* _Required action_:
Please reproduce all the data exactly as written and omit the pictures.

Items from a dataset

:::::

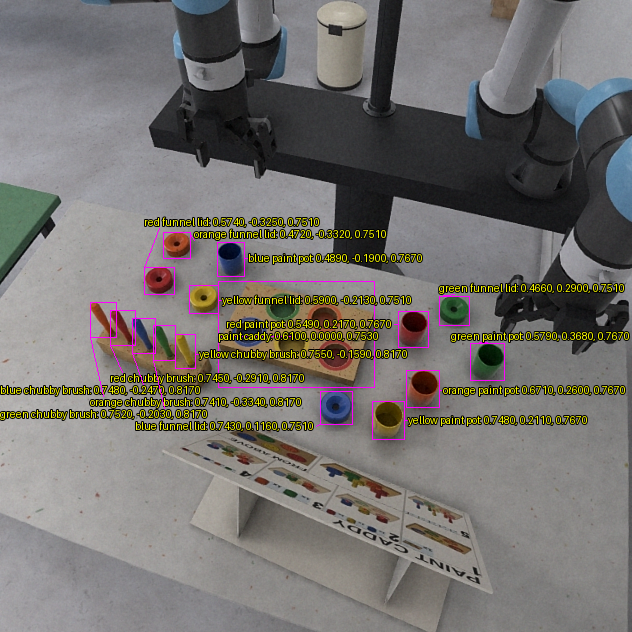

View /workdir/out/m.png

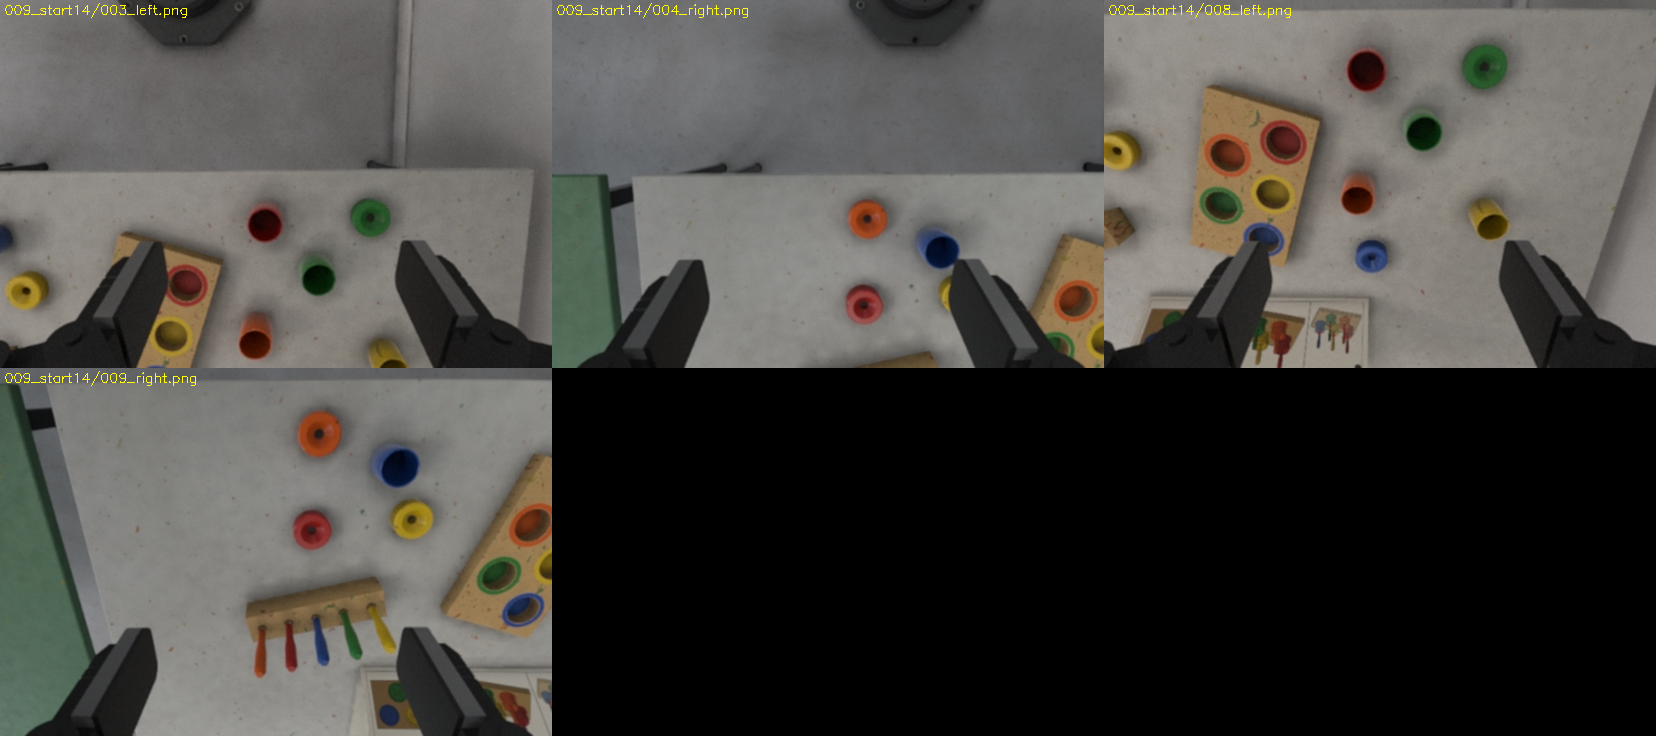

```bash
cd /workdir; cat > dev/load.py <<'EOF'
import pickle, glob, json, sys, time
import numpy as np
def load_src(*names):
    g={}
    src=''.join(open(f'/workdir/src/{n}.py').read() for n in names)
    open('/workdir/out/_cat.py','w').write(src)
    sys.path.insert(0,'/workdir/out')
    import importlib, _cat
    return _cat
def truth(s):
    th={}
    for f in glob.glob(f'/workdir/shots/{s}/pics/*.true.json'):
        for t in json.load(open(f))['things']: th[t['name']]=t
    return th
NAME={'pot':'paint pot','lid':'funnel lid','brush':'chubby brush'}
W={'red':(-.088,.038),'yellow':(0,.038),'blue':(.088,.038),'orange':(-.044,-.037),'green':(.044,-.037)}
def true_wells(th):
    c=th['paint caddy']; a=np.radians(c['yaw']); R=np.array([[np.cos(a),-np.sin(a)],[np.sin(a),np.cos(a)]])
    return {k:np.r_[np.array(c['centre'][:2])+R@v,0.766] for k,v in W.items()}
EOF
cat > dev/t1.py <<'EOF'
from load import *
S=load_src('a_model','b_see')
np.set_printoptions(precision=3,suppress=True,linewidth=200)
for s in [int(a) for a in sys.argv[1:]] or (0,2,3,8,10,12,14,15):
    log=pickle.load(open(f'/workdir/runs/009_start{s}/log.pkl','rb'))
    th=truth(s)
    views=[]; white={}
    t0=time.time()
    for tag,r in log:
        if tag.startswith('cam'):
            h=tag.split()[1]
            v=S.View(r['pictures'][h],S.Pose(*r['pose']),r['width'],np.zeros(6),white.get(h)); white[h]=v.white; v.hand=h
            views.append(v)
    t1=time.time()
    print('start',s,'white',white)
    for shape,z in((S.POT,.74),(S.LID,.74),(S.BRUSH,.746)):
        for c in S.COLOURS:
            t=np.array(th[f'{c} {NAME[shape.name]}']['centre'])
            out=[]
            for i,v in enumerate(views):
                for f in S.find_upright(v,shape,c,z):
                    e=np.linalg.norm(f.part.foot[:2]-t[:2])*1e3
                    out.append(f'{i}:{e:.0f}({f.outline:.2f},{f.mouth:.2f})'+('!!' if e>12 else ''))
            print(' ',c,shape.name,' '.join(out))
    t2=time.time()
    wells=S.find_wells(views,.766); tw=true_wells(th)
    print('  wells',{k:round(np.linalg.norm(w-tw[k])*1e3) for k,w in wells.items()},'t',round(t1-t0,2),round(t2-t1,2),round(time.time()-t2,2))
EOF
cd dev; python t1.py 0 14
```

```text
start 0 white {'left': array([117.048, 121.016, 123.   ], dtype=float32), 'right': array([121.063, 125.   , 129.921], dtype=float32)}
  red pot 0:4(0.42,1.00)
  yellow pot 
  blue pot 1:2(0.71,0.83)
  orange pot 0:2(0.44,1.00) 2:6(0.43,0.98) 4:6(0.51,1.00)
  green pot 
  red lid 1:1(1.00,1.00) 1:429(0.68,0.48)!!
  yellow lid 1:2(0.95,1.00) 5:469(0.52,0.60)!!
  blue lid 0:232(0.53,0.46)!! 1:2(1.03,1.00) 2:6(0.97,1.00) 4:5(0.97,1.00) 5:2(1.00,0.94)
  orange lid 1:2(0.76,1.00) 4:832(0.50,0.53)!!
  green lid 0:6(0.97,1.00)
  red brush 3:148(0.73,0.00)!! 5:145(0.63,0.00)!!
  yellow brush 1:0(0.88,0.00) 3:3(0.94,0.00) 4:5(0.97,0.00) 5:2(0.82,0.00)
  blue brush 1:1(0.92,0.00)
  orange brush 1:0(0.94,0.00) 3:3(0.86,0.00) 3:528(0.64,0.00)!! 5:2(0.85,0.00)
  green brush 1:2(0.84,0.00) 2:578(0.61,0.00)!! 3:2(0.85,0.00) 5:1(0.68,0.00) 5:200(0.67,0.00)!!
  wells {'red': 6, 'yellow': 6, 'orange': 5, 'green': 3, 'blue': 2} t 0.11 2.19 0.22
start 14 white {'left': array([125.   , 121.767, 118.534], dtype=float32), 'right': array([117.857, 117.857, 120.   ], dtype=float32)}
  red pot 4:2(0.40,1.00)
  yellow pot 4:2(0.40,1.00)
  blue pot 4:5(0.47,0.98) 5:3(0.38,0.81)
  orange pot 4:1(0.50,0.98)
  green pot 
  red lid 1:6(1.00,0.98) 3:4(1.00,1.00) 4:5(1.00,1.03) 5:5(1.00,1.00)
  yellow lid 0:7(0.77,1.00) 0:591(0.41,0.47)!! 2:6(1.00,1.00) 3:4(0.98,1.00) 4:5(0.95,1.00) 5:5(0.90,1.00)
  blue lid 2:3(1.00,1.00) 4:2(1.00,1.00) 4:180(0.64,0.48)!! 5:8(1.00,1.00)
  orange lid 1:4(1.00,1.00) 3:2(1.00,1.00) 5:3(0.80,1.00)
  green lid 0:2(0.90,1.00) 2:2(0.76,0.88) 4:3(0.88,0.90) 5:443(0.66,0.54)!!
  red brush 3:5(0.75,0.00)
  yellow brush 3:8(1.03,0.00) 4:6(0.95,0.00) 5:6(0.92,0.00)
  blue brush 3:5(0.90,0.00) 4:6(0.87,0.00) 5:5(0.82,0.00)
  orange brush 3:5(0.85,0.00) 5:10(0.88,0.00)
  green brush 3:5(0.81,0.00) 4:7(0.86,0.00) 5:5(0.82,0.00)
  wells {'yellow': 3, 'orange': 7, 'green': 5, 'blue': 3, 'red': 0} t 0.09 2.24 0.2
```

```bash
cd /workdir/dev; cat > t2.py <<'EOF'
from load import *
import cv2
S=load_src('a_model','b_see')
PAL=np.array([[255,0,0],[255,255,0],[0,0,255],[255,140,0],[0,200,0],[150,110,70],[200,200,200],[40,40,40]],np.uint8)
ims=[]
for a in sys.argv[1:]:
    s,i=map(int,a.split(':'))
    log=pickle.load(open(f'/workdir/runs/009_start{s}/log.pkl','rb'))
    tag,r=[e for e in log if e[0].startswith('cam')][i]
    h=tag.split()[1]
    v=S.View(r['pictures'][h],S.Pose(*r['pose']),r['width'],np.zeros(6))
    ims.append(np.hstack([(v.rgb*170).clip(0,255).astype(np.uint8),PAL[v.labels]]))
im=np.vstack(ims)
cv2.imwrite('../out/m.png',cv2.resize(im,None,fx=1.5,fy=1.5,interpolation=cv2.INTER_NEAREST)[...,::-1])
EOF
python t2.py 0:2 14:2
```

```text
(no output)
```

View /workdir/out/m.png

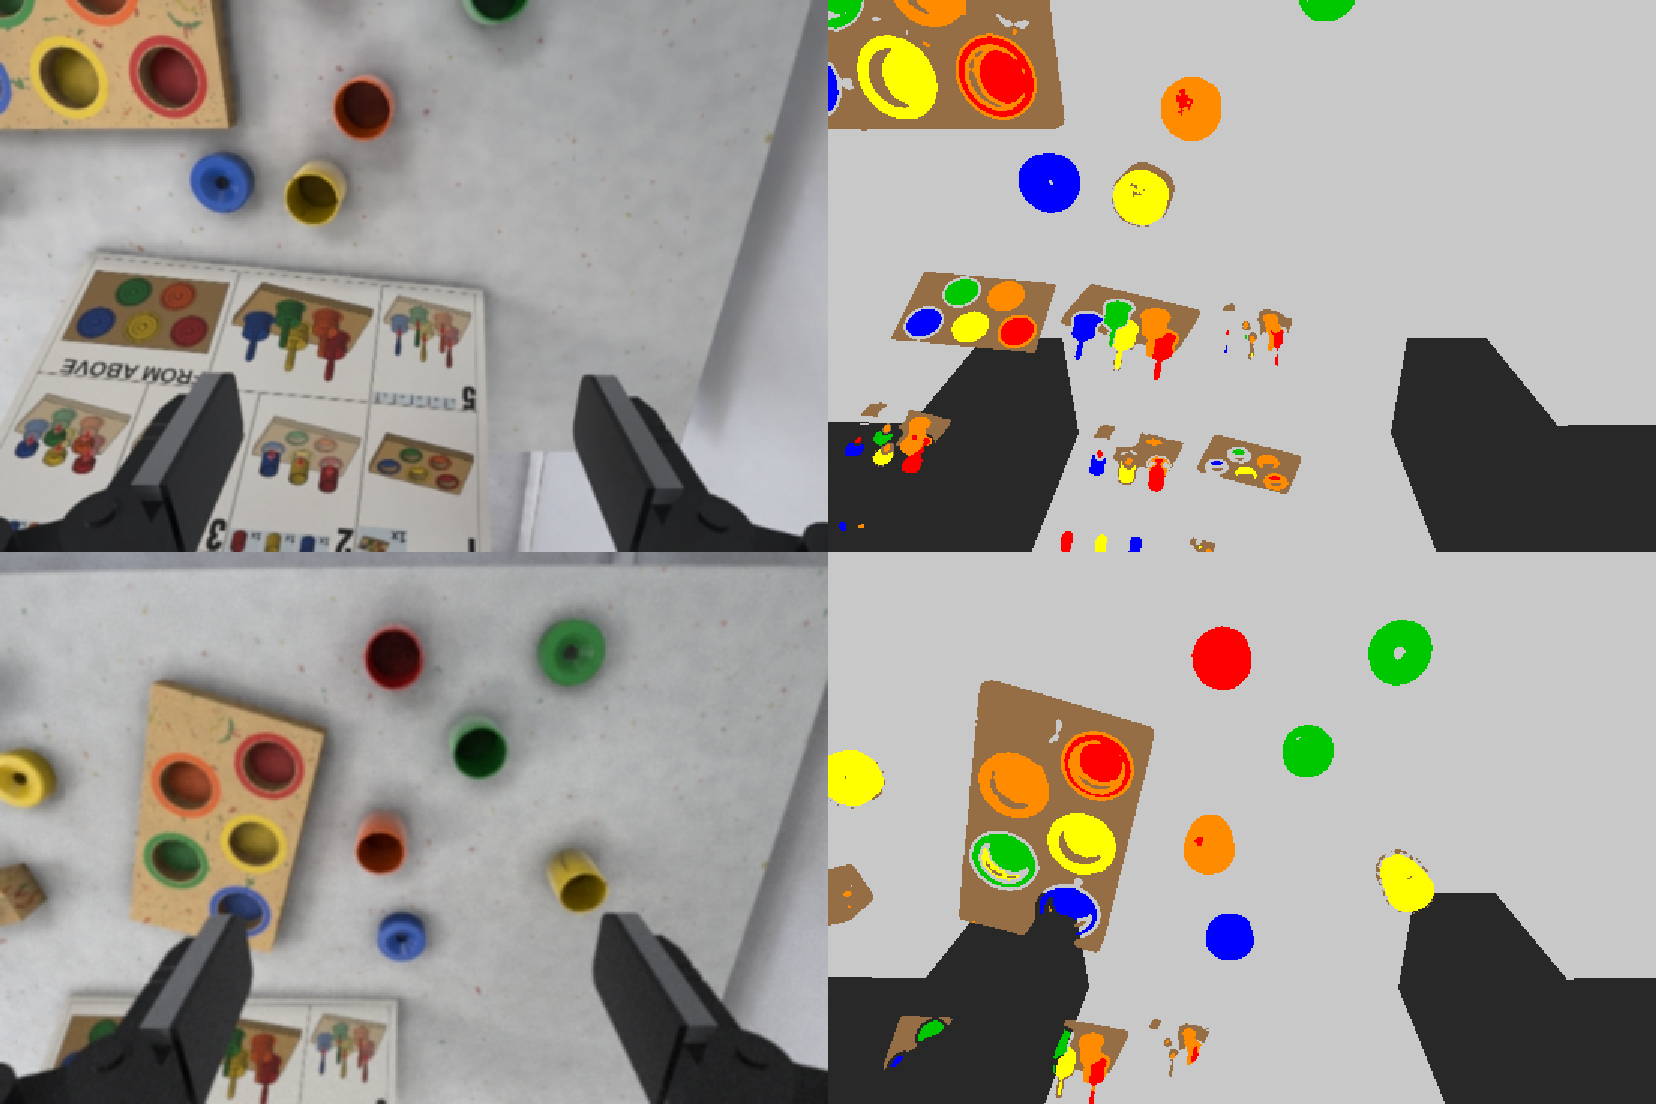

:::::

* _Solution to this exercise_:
View /workdir/out/m.png


```bash
cd /workdir; cat > dev/load.py <<'EOF'
import pickle, glob, json, sys, time
import numpy as np
def load_src(*names):
    g={}
    src=''.join(open(f'/workdir/src/{n}.py').read() for n in names)
    open('/workdir/out/_cat.py','w').write(src)
    sys.path.insert(0,'/workdir/out')
    import importlib, _cat
    return _cat
def truth(s):
    th={}
    for f in glob.glob(f'/workdir/shots/{s}/pics/*.true.json'):
        for t in json.load(open(f))['things']: th[t['name']]=t
    return th
NAME={'pot':'paint pot','lid':'funnel lid','brush':'chubby brush'}
W={'red':(-.088,.038),'yellow':(0,.038),'blue':(.088,.038),'orange':(-.044,-.037),'green':(.044,-.037)}
def true_wells(th):
    c=th['paint caddy']; a=np.radians(c['yaw']); R=np.array([[np.cos(a),-np.sin(a)],[np.sin(a),np.cos(a)]])
    return {k:np.r_[np.array(c['centre'][:2])+R@v,0.766] for k,v in W.items()}
EOF
cat > dev/t1.py <<'EOF'
from load import *
S=load_src('a_model','b_see')
np.set_printoptions(precision=3,suppress=True,linewidth=200)
for s in [int(a) for a in sys.argv[1:]] or (0,2,3,8,10,12,14,15):
    log=pickle.load(open(f'/workdir/runs/009_start{s}/log.pkl','rb'))
    th=truth(s)
    views=[]; white={}
    t0=time.time()
    for tag,r in log:
        if tag.startswith('cam'):
            h=tag.split()[1]
            v=S.View(r['pictures'][h],S.Pose(*r['pose']),r['width'],np.zeros(6),white.get(h)); white[h]=v.white; v.hand=h
            views.append(v)
    t1=time.time()
    print('start',s,'white',white)
    for shape,z in((S.POT,.74),(S.LID,.74),(S.BRUSH,.746)):
        for c in S.COLOURS:
            t=np.array(th[f'{c} {NAME[shape.name]}']['centre'])
            out=[]
            for i,v in enumerate(views):
                for f in S.find_upright(v,shape,c,z):
                    e=np.linalg.norm(f.part.foot[:2]-t[:2])*1e3
                    out.append(f'{i}:{e:.0f}({f.outline:.2f},{f.mouth:.2f})'+('!!' if e>12 else ''))
            print(' ',c,shape.name,' '.join(out))
    t2=time.time()
    wells=S.find_wells(views,.766); tw=true_wells(th)
    print('  wells',{k:round(np.linalg.norm(w-tw[k])*1e3) for k,w in wells.items()},'t',round(t1-t0,2),round(t2-t1,2),round(time.time()-t2,2))
EOF
cd dev; python t1.py 0 14
```

```text
start 0 white {'left': array([117.048, 121.016, 123.   ], dtype=float32), 'right': array([121.063, 125.   , 129.921], dtype=float32)}
  red pot 0:4(0.42,1.00)
  yellow pot 
  blue pot 1:2(0.71,0.83)
  orange pot 0:2(0.44,1.00) 2:6(0.43,0.98) 4:6(0.51,1.00)
  green pot 
  red lid 1:1(1.00,1.00) 1:429(0.68,0.48)!!
  yellow lid 1:2(0.95,1.00) 5:469(0.52,0.60)!!
  blue lid 0:232(0.53,0.46)!! 1:2(1.03,1.00) 2:6(0.97,1.00) 4:5(0.97,1.00) 5:2(1.00,0.94)
  orange lid 1:2(0.76,1.00) 4:832(0.50,0.53)!!
  green lid 0:6(0.97,1.00)
  red brush 3:148(0.73,0.00)!! 5:145(0.63,0.00)!!
  yellow brush 1:0(0.88,0.00) 3:3(0.94,0.00) 4:5(0.97,0.00) 5:2(0.82,0.00)
  blue brush 1:1(0.92,0.00)
  orange brush 1:0(0.94,0.00) 3:3(0.86,0.00) 3:528(0.64,0.00)!! 5:2(0.85,0.00)
  green brush 1:2(0.84,0.00) 2:578(0.61,0.00)!! 3:2(0.85,0.00) 5:1(0.68,0.00) 5:200(0.67,0.00)!!
  wells {'red': 6, 'yellow': 6, 'orange': 5, 'green': 3, 'blue': 2} t 0.11 2.19 0.22
start 14 white {'left': array([125.   , 121.767, 118.534], dtype=float32), 'right': array([117.857, 117.857, 120.   ], dtype=float32)}
  red pot 4:2(0.40,1.00)
  yellow pot 4:2(0.40,1.00)
  blue pot 4:5(0.47,0.98) 5:3(0.38,0.81)
  orange pot 4:1(0.50,0.98)
  green pot 
  red lid 1:6(1.00,0.98) 3:4(1.00,1.00) 4:5(1.00,1.03) 5:5(1.00,1.00)
  yellow lid 0:7(0.77,1.00) 0:591(0.41,0.47)!! 2:6(1.00,1.00) 3:4(0.98,1.00) 4:5(0.95,1.00) 5:5(0.90,1.00)
  blue lid 2:3(1.00,1.00) 4:2(1.00,1.00) 4:180(0.64,0.48)!! 5:8(1.00,1.00)
  orange lid 1:4(1.00,1.00) 3:2(1.00,1.00) 5:3(0.80,1.00)
  green lid 0:2(0.90,1.00) 2:2(0.76,0.88) 4:3(0.88,0.90) 5:443(0.66,0.54)!!
  red brush 3:5(0.75,0.00)
  yellow brush 3:8(1.03,0.00) 4:6(0.95,0.00) 5:6(0.92,0.00)
  blue brush 3:5(0.90,0.00) 4:6(0.87,0.00) 5:5(0.82,0.00)
  orange brush 3:5(0.85,0.00) 5:10(0.88,0.00)
  green brush 3:5(0.81,0.00) 4:7(0.86,0.00) 5:5(0.82,0.00)
  wells {'yellow': 3, 'orange': 7, 'green': 5, 'blue': 3, 'red': 0} t 0.09 2.24 0.2
```

```bash
cd /workdir/dev; cat > t2.py <<'EOF'
from load import *
import cv2
S=load_src('a_model','b_see')
PAL=np.array([[255,0,0],[255,255,0],[0,0,255],[255,140,0],[0,200,0],[150,110,70],[200,200,200],[40,40,40]],np.uint8)
ims=[]
for a in sys.argv[1:]:
    s,i=map(int,a.split(':'))
    log=pickle.load(open(f'/workdir/runs/009_start{s}/log.pkl','rb'))
    tag,r=[e for e in log if e[0].startswith('cam')][i]
    h=tag.split()[1]
    v=S.View(r['pictures'][h],S.Pose(*r['pose']),r['width'],np.zeros(6))
    ims.append(np.hstack([(v.rgb*170).clip(0,255).astype(np.uint8),PAL[v.labels]]))
im=np.vstack(ims)
cv2.imwrite('../out/m.png',cv2.resize(im,None,fx=1.5,fy=1.5,interpolation=cv2.INTER_NEAREST)[...,::-1])
EOF
python t2.py 0:2 14:2
```

```text
(no output)
```

View /workdir/out/m.png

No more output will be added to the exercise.